Nurturing the Spirit of Global Fellowship

Happy New Year!  I hope you all have returned from your vacation refreshed and energized for a great 2006.

I had the honor of traveling to India to meet with Penn’s Asian alumni and their families. The experience filled me with awe and pride:  awe at a country that in 15 years has transformed itself into a flourishing economic and technological power; and pride in Penn’s global family, whose enthusiastic engagement with their alma mater confirmed my faith in the power of our Penn fellowship.

This month we celebrate the birthdays of two leaders who understood the power of fellowship to benefit society and uplift individual lives: Dr. Martin Luther King, Jr. who would have been 77 years old on January 15, and Benjamin Franklin, whose 300th birthday falls two days later.   

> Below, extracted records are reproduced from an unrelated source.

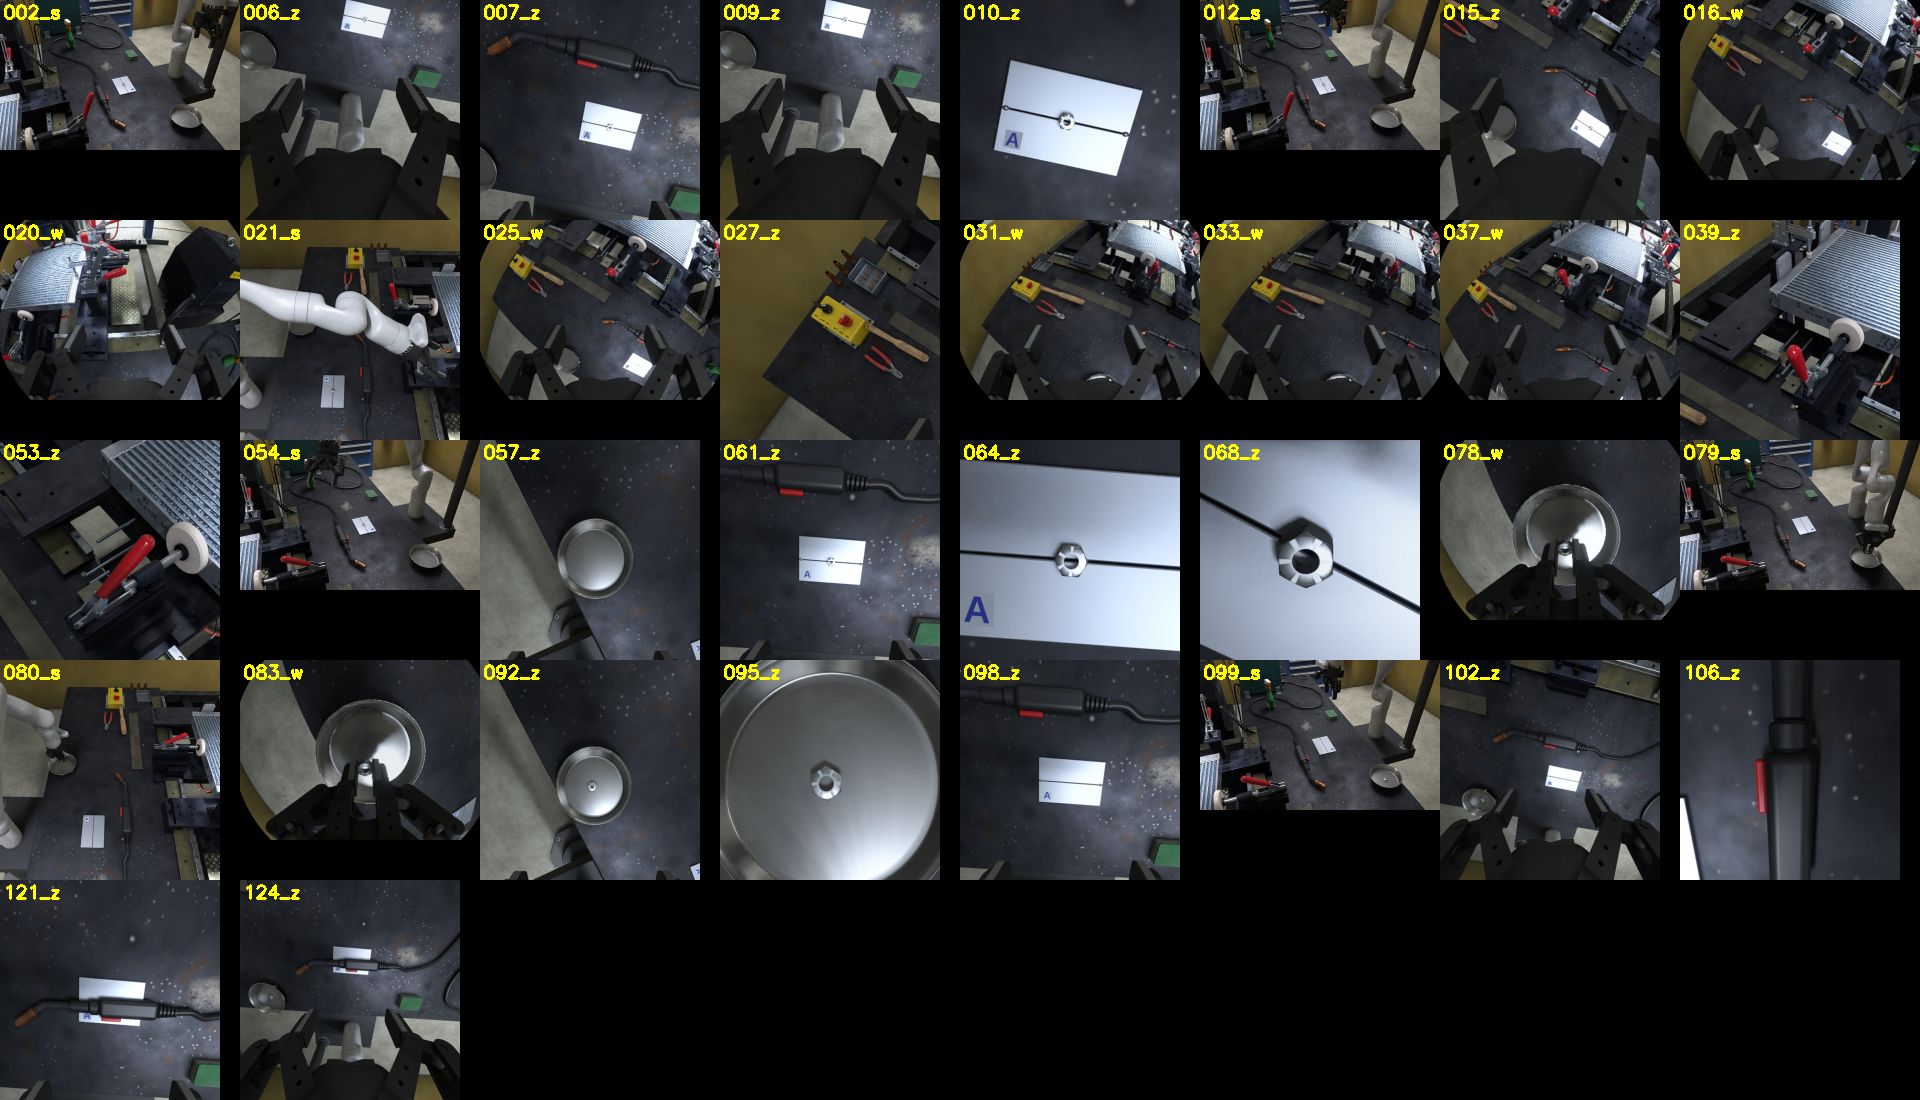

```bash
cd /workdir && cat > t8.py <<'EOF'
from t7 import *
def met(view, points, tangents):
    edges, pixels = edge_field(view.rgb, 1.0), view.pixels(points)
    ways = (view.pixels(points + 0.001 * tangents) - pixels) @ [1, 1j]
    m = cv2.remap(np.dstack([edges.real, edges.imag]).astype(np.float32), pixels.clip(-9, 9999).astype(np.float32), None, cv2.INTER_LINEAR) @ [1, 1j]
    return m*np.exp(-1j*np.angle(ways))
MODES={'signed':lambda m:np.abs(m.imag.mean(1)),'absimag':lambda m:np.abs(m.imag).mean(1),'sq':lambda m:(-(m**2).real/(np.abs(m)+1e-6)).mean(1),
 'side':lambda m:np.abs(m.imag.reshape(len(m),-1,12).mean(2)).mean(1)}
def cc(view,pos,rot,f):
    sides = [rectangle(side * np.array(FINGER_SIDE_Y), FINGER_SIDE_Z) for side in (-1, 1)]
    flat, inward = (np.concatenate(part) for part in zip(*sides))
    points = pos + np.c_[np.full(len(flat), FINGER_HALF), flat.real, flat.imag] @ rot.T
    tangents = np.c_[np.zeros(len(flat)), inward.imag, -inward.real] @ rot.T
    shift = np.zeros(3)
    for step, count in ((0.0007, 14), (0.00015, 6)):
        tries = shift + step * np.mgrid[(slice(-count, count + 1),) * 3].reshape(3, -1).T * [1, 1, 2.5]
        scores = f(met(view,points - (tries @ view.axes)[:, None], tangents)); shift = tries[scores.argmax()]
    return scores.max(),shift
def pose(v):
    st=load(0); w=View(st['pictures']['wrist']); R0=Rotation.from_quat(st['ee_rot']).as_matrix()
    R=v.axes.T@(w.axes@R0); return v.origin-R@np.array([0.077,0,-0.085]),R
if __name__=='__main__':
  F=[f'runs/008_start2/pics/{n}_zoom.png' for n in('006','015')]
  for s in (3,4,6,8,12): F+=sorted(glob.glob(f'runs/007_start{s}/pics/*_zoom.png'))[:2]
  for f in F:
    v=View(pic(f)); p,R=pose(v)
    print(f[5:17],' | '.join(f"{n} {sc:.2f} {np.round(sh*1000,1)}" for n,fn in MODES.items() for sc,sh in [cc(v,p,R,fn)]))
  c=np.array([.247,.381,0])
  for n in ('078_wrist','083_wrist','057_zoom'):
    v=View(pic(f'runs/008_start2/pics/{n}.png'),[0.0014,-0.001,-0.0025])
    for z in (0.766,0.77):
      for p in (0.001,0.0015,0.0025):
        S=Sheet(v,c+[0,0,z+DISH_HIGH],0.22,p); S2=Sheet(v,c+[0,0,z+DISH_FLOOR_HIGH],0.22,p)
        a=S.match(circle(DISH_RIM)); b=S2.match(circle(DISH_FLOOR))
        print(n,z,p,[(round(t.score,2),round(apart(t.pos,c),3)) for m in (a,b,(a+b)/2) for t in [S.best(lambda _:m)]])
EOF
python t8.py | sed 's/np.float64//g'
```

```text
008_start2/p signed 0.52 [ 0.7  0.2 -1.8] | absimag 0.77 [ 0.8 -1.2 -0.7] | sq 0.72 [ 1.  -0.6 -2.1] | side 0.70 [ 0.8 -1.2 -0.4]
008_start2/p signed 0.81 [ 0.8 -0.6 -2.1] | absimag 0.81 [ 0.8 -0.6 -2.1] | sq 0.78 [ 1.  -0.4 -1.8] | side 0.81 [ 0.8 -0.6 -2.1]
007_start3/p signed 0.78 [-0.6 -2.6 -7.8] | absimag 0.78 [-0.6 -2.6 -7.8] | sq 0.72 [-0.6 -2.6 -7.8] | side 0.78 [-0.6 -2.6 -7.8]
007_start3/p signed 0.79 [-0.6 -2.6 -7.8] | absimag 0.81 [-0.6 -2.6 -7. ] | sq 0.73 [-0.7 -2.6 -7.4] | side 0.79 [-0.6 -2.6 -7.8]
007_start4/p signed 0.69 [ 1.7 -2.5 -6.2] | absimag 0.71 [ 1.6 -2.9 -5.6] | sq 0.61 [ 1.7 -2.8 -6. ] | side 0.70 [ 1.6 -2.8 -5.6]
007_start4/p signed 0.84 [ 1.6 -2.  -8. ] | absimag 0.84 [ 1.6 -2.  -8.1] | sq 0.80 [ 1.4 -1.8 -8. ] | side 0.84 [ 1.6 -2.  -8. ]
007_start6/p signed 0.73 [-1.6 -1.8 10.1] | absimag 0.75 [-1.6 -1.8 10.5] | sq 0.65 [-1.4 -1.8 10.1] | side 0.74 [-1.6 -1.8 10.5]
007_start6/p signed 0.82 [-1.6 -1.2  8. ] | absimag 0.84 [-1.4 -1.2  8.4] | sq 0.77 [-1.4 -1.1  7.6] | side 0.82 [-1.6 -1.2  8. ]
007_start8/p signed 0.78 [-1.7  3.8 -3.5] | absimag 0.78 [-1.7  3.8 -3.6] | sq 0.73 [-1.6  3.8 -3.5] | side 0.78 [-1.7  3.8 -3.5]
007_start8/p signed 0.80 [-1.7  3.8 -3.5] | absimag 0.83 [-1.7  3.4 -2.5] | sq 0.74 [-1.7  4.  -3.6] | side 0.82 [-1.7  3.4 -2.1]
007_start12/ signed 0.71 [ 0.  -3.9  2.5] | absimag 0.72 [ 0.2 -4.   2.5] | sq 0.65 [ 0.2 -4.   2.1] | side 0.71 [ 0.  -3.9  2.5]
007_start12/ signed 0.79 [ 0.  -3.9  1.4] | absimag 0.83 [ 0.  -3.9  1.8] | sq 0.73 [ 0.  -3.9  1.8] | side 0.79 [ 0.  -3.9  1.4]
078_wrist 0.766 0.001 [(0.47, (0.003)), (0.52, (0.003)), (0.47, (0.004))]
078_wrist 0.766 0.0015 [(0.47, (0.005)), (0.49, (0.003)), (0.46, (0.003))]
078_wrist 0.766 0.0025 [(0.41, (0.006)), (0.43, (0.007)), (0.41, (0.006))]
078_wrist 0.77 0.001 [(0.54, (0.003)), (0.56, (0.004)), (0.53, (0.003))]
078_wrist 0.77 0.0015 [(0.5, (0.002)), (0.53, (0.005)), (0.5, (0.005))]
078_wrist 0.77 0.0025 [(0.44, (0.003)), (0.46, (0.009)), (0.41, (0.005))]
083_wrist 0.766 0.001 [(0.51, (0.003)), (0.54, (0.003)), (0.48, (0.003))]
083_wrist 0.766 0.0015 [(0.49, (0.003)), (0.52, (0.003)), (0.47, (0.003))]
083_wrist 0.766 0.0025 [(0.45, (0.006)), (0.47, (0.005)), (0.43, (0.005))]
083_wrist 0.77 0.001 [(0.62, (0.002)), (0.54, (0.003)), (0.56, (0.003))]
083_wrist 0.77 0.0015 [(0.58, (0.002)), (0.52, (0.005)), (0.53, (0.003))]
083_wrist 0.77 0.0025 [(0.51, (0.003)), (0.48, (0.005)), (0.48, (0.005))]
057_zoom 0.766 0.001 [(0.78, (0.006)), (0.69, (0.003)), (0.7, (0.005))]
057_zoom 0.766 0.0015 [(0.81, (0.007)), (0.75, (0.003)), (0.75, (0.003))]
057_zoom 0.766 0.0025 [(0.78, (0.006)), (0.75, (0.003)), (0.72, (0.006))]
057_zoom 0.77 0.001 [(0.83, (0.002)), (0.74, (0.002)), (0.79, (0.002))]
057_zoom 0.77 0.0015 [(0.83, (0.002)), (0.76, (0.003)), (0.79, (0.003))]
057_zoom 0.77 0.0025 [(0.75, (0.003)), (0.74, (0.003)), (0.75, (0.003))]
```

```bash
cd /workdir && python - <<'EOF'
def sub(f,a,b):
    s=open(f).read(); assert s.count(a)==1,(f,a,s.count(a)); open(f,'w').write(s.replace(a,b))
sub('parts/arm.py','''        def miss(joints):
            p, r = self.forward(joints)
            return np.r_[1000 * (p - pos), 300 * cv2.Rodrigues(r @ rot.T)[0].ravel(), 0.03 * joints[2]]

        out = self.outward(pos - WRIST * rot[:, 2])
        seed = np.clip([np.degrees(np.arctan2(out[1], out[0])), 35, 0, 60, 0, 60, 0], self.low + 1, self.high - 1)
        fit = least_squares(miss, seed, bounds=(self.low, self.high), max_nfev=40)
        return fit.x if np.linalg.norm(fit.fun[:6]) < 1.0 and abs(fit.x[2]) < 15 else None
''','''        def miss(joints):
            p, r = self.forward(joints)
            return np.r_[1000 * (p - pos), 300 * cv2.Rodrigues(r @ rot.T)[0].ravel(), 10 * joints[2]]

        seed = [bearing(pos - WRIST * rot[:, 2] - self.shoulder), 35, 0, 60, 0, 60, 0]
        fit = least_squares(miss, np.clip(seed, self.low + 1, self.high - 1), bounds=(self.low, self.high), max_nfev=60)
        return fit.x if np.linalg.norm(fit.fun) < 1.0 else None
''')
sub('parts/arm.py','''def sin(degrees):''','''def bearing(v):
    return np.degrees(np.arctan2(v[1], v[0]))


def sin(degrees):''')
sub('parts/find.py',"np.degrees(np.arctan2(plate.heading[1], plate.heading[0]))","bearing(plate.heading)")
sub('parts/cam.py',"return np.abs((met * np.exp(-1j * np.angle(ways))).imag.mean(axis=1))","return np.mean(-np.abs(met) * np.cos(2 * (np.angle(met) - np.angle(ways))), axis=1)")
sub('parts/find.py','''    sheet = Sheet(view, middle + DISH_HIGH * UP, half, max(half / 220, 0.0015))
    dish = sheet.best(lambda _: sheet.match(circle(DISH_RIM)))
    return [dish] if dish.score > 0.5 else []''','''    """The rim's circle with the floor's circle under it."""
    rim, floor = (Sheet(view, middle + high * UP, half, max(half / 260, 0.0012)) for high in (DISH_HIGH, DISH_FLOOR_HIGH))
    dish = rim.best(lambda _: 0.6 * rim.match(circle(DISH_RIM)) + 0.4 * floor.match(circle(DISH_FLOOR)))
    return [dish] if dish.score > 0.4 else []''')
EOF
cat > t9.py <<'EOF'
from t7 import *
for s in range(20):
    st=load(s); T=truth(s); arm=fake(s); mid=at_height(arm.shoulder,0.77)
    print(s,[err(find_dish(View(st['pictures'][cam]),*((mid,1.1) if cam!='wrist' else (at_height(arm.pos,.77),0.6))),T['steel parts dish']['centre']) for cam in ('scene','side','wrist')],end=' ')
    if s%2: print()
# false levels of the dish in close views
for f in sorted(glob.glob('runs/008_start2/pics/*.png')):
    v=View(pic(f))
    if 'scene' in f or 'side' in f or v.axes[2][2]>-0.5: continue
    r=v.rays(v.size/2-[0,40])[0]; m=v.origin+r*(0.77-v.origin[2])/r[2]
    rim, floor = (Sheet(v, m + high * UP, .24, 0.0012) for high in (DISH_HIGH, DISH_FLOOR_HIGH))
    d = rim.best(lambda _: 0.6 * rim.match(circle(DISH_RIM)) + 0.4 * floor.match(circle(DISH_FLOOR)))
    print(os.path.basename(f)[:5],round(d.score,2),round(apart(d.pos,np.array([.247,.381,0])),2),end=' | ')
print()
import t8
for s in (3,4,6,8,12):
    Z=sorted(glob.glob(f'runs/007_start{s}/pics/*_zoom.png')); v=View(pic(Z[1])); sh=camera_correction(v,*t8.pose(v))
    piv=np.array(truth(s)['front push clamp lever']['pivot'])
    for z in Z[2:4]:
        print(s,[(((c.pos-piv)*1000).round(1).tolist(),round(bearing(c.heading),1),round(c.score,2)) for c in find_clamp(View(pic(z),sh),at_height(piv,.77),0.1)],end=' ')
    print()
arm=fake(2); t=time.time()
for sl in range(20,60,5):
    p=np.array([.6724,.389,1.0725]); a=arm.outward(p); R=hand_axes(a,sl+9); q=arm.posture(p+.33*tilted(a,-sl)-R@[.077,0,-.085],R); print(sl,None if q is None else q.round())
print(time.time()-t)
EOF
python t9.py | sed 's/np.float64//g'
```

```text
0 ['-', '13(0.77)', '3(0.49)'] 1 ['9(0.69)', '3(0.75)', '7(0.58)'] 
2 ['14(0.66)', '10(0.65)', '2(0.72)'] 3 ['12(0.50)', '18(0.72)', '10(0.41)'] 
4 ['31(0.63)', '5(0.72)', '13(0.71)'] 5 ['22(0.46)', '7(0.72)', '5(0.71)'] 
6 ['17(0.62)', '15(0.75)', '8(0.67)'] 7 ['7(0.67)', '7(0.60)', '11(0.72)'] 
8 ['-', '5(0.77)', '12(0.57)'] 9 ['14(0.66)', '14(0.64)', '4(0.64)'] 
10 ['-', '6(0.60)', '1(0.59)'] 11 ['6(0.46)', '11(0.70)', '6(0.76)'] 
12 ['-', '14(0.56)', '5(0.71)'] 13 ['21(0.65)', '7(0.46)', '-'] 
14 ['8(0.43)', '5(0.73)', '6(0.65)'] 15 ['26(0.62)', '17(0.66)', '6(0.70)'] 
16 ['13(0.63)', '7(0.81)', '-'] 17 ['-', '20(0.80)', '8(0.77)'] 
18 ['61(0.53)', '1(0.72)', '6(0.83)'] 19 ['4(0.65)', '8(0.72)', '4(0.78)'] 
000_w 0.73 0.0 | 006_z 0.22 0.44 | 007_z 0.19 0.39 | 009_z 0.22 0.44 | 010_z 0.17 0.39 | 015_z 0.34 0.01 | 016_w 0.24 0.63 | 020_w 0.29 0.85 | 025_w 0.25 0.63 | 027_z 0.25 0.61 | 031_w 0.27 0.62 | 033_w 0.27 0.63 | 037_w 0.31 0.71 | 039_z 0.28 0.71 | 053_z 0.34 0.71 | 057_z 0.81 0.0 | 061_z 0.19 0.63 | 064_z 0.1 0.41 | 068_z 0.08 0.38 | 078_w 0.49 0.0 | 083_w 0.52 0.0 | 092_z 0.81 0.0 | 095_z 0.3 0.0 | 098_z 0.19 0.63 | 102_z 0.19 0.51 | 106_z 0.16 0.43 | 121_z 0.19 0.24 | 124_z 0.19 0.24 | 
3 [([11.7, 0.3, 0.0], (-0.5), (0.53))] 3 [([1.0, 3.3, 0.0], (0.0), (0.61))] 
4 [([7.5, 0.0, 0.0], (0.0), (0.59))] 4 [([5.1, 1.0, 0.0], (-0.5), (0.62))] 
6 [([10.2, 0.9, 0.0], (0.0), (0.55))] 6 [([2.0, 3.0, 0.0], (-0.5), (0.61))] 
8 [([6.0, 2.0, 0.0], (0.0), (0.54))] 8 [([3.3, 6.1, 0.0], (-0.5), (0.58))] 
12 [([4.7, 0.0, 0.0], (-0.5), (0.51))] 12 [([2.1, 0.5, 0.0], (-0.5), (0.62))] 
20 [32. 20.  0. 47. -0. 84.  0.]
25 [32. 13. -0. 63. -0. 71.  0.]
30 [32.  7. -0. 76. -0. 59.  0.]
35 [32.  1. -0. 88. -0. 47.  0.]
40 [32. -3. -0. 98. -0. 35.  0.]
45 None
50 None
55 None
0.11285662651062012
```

 Franklin, who believed that the aim of all learning is to serve humanity, used his knowledge to contribute to scientific progress and strengthen civic life. But rather than imposing his ideas on others, he introduced them avidly among friends and colleagues. Whether he was devising new street lamps, proposing a firefighting association, founding a university, or hammering out the specifics of a new government, Franklin mobilized group support and action to fulfill his vision for positive change.           

Dr. King’s inspiring words and courageous deeds stirred many to join him in risking their livelihoods and lives for justice and a new world order. The admirably diverse coalition that banded together during the Civil Rights movement took the first steps toward becoming what Dr. King described as a “beloved community.” Although his life was tragically cut short, he saw the seeds of this fellowship take root in action. We all are better for that fellowship and for the opportunity to carry Dr. King’s spirit forward in our actions.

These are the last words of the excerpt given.